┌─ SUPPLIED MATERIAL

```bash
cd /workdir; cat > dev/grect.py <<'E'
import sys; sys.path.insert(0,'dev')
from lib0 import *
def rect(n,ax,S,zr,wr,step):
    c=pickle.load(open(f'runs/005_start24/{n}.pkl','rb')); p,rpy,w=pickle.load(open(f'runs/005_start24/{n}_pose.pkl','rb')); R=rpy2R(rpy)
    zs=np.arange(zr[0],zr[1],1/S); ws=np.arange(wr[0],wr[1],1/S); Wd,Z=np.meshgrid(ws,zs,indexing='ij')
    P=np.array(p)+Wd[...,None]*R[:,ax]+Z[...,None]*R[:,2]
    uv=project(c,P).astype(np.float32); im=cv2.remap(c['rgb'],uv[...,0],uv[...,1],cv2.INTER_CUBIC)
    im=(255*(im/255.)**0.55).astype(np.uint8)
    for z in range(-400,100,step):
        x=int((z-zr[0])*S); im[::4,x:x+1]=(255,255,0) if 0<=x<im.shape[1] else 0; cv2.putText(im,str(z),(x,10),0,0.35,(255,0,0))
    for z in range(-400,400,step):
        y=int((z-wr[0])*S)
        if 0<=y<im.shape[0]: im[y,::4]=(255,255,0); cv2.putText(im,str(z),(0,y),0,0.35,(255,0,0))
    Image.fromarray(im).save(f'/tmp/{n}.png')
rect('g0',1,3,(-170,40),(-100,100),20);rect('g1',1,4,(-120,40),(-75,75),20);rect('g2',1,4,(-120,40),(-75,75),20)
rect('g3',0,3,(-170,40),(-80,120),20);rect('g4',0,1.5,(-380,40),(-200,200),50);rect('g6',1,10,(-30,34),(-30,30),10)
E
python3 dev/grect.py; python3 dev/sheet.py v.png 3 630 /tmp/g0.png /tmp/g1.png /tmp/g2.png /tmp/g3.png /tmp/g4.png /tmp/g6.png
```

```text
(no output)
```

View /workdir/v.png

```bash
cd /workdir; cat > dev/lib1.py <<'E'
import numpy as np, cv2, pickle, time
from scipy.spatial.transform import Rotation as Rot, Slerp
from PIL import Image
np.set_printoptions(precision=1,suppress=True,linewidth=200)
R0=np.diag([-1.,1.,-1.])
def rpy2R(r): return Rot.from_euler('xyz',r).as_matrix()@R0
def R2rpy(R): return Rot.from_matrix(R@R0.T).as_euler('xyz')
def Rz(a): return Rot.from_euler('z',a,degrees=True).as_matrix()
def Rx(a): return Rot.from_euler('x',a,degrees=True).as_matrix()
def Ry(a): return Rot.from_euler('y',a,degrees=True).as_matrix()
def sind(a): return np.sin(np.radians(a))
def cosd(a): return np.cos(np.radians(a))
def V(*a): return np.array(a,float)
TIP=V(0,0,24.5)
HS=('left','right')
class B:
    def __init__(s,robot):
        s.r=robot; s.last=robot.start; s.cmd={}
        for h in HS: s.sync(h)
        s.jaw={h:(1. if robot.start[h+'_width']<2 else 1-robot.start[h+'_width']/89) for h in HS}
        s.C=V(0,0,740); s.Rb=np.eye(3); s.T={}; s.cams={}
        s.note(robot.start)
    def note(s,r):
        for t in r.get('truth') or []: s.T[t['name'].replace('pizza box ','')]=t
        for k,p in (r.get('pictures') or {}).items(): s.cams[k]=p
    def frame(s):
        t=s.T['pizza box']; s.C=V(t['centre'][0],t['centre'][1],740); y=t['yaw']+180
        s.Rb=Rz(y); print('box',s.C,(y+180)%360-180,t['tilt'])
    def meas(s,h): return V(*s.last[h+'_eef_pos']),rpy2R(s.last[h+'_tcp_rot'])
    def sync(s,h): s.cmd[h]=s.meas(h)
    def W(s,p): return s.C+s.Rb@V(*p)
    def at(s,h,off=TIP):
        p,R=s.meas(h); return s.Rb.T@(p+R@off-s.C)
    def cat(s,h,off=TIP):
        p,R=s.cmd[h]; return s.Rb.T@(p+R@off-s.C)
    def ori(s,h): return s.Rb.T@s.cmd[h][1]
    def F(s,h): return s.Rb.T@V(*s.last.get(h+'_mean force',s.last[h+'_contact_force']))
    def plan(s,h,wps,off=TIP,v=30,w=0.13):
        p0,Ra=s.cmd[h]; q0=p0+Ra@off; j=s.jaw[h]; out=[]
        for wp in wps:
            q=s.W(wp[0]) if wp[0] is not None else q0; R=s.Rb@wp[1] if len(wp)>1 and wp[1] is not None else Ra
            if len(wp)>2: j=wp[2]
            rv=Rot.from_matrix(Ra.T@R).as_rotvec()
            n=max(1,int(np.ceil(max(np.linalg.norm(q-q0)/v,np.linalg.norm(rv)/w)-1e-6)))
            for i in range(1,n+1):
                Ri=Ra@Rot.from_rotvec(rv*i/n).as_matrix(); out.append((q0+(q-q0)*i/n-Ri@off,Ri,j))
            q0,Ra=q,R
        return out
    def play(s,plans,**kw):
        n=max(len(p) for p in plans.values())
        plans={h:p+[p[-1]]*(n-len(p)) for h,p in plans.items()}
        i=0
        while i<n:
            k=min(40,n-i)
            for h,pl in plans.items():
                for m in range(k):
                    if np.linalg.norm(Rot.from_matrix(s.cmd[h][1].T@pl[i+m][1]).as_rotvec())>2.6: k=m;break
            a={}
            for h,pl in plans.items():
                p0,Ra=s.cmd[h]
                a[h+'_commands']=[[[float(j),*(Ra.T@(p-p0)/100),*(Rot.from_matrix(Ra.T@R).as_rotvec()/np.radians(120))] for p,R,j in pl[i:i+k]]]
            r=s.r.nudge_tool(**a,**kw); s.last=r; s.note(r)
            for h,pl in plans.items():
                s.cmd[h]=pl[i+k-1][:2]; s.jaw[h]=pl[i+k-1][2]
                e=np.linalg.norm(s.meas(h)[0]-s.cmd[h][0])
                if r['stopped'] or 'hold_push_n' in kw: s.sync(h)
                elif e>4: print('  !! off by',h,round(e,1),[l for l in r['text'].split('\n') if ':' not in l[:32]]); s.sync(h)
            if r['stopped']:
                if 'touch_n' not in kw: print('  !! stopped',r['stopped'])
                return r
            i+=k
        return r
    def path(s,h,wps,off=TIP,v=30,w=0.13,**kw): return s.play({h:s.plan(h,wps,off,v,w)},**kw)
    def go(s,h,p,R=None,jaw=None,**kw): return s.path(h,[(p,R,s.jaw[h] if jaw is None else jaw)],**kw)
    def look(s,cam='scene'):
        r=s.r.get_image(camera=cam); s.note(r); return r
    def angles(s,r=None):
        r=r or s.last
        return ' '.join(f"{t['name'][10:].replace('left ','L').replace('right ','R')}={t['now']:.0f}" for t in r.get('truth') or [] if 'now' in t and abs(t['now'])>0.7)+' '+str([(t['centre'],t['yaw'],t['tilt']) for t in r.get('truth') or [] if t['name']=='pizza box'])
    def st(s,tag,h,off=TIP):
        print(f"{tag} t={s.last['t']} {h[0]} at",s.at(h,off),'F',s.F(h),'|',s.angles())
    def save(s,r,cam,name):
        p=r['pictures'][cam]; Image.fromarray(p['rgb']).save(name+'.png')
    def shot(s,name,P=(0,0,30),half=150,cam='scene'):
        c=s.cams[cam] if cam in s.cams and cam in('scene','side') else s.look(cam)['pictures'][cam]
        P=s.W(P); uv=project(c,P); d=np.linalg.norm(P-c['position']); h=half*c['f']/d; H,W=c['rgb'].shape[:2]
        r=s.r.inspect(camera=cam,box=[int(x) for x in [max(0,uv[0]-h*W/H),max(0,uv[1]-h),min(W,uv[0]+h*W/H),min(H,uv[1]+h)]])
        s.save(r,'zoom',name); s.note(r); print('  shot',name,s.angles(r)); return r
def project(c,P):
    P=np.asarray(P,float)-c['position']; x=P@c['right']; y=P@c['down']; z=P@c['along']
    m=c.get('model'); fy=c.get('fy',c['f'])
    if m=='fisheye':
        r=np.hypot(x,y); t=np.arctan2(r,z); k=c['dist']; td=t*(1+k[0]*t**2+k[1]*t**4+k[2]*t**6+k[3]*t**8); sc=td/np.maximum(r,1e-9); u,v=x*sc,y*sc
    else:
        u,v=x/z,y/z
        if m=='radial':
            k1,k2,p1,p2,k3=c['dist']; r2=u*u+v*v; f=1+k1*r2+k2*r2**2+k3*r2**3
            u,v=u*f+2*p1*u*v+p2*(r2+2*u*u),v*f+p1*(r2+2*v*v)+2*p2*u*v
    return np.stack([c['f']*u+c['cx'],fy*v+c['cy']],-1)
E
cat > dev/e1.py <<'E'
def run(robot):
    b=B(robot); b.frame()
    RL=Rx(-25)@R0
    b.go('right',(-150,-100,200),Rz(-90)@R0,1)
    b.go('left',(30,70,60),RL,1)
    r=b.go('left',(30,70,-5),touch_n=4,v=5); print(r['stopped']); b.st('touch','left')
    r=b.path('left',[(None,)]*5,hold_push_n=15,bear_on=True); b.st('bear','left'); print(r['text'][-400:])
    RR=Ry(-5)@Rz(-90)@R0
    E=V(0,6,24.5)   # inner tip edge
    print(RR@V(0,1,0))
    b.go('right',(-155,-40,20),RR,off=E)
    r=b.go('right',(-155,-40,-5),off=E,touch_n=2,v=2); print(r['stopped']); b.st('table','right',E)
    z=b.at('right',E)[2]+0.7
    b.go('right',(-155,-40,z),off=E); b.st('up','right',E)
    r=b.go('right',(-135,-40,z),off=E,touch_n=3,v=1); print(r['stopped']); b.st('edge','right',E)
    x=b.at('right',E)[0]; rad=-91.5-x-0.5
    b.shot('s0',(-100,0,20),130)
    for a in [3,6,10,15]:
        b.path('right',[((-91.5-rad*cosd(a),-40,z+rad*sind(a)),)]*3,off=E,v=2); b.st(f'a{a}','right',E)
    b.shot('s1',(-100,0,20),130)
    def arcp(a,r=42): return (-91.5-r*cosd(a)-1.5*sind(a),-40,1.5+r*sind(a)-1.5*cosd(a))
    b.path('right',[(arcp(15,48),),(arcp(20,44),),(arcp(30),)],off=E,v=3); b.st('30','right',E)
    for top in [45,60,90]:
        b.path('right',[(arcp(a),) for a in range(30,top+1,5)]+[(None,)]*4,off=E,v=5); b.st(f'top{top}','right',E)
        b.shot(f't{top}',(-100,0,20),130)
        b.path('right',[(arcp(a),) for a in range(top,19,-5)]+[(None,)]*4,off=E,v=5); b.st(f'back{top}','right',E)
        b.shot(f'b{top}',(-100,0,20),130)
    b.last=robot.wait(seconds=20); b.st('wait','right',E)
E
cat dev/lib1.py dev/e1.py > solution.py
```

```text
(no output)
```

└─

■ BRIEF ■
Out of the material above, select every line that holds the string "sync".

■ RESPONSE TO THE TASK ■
        for h in HS: s.sync(h)
    def sync(s,h): s.cmd[h]=s.meas(h)
                if r['stopped'] or 'hold_push_n' in kw: s.sync(h)
                elif e>4: print('  !! off by',h,round(e,1),[l for l in r['text'].split('\n') if ':' not in l[:32]]); s.sync(h)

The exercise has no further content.